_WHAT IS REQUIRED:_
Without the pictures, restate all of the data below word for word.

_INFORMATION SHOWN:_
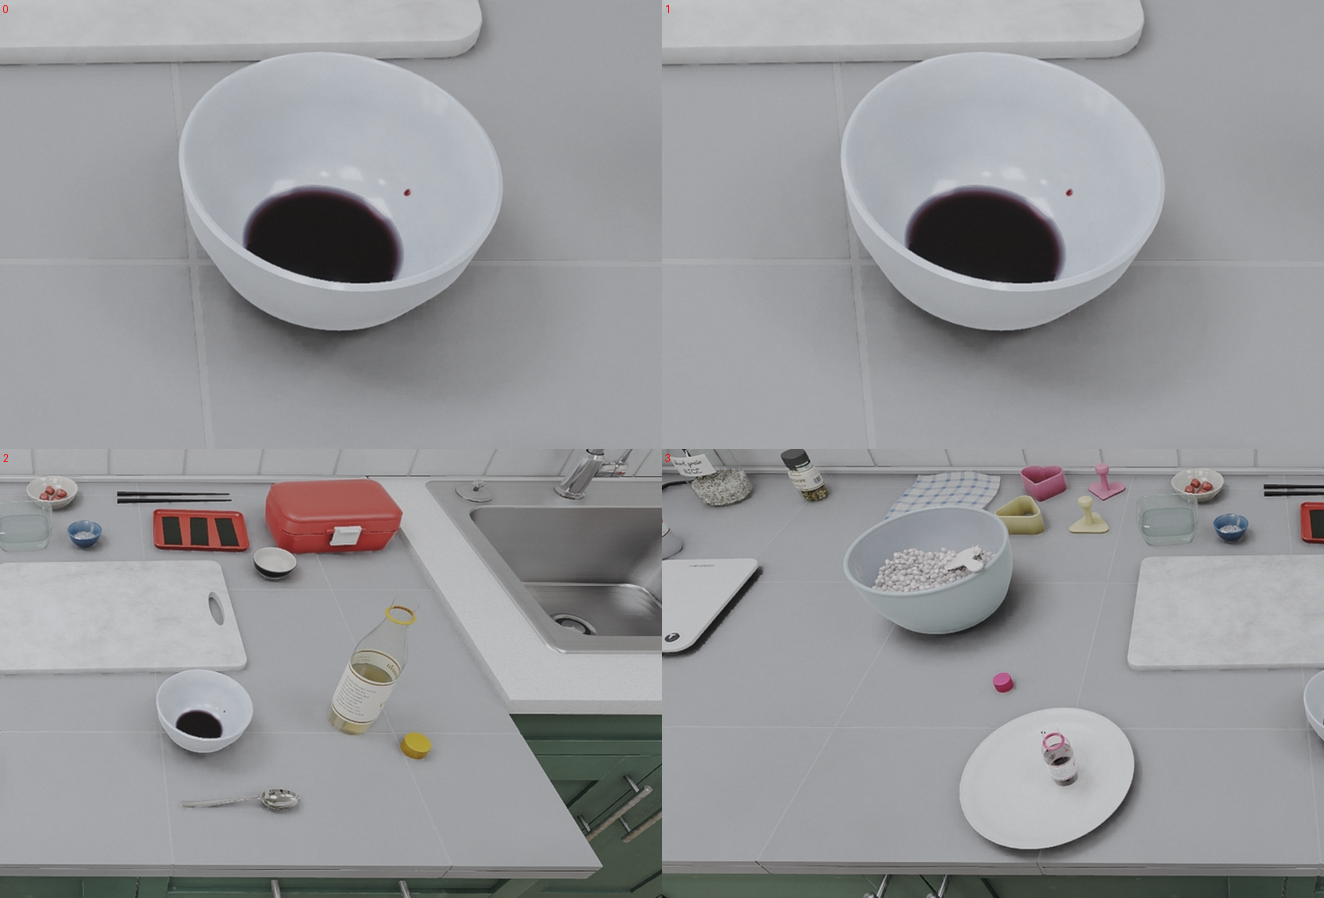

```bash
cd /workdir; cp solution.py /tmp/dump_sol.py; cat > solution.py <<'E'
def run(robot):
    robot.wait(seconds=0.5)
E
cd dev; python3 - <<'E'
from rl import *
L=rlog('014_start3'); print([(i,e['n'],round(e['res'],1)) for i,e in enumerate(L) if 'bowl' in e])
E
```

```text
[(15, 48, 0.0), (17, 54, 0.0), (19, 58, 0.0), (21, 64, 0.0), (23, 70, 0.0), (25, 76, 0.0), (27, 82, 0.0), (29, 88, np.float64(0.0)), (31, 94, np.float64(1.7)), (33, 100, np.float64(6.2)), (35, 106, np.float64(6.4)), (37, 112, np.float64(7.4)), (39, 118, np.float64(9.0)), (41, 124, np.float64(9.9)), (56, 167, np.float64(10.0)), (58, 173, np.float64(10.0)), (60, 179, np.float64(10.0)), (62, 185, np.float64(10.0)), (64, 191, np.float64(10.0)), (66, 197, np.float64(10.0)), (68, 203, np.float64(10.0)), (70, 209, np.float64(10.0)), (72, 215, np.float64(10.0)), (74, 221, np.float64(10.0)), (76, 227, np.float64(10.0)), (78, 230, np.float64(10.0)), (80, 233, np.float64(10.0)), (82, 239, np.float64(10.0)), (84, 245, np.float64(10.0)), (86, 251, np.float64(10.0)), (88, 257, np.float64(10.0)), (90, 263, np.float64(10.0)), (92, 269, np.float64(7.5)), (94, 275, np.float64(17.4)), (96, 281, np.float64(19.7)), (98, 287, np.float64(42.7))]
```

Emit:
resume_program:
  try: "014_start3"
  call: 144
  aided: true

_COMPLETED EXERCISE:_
```bash
cd /workdir; cp solution.py /tmp/dump_sol.py; cat > solution.py <<'E'
def run(robot):
    robot.wait(seconds=0.5)
E
cd dev; python3 - <<'E'
from rl import *
L=rlog('014_start3'); print([(i,e['n'],round(e['res'],1)) for i,e in enumerate(L) if 'bowl' in e])
E
```

```text
[(15, 48, 0.0), (17, 54, 0.0), (19, 58, 0.0), (21, 64, 0.0), (23, 70, 0.0), (25, 76, 0.0), (27, 82, 0.0), (29, 88, np.float64(0.0)), (31, 94, np.float64(1.7)), (33, 100, np.float64(6.2)), (35, 106, np.float64(6.4)), (37, 112, np.float64(7.4)), (39, 118, np.float64(9.0)), (41, 124, np.float64(9.9)), (56, 167, np.float64(10.0)), (58, 173, np.float64(10.0)), (60, 179, np.float64(10.0)), (62, 185, np.float64(10.0)), (64, 191, np.float64(10.0)), (66, 197, np.float64(10.0)), (68, 203, np.float64(10.0)), (70, 209, np.float64(10.0)), (72, 215, np.float64(10.0)), (74, 221, np.float64(10.0)), (76, 227, np.float64(10.0)), (78, 230, np.float64(10.0)), (80, 233, np.float64(10.0)), (82, 239, np.float64(10.0)), (84, 245, np.float64(10.0)), (86, 251, np.float64(10.0)), (88, 257, np.float64(10.0)), (90, 263, np.float64(10.0)), (92, 269, np.float64(7.5)), (94, 275, np.float64(17.4)), (96, 281, np.float64(19.7)), (98, 287, np.float64(42.7))]
```

Emit:
resume_program:
  try: "014_start3"
  call: 144
  aided: true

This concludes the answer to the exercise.